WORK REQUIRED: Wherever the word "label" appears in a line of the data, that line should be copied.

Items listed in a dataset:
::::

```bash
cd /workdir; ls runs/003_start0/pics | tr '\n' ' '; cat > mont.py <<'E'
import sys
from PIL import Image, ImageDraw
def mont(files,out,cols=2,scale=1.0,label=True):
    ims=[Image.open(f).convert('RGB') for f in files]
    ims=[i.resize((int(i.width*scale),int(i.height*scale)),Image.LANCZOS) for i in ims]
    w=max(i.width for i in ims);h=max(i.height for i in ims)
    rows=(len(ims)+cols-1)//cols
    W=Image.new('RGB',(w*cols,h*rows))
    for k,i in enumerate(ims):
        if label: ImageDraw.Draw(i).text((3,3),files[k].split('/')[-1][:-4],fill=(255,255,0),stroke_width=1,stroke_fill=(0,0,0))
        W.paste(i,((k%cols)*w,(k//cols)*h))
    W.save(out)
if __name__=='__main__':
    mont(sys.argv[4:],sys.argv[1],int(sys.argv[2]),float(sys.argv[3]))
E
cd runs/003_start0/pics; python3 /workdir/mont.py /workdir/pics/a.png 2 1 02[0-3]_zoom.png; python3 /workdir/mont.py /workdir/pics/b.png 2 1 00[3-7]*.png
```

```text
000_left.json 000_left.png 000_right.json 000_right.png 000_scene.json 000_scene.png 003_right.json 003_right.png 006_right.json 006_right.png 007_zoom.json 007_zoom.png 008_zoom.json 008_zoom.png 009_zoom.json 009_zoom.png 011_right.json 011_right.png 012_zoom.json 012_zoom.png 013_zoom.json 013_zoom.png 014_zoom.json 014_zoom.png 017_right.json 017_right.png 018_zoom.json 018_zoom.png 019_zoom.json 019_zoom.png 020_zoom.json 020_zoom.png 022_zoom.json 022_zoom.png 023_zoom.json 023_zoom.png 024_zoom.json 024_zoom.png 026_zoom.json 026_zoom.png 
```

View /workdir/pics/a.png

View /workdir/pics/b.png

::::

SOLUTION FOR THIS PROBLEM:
def mont(files,out,cols=2,scale=1.0,label=True):
        if label: ImageDraw.Draw(i).text((3,3),files[k].split('/')[-1][:-4],fill=(255,255,0),stroke_width=1,stroke_fill=(0,0,0))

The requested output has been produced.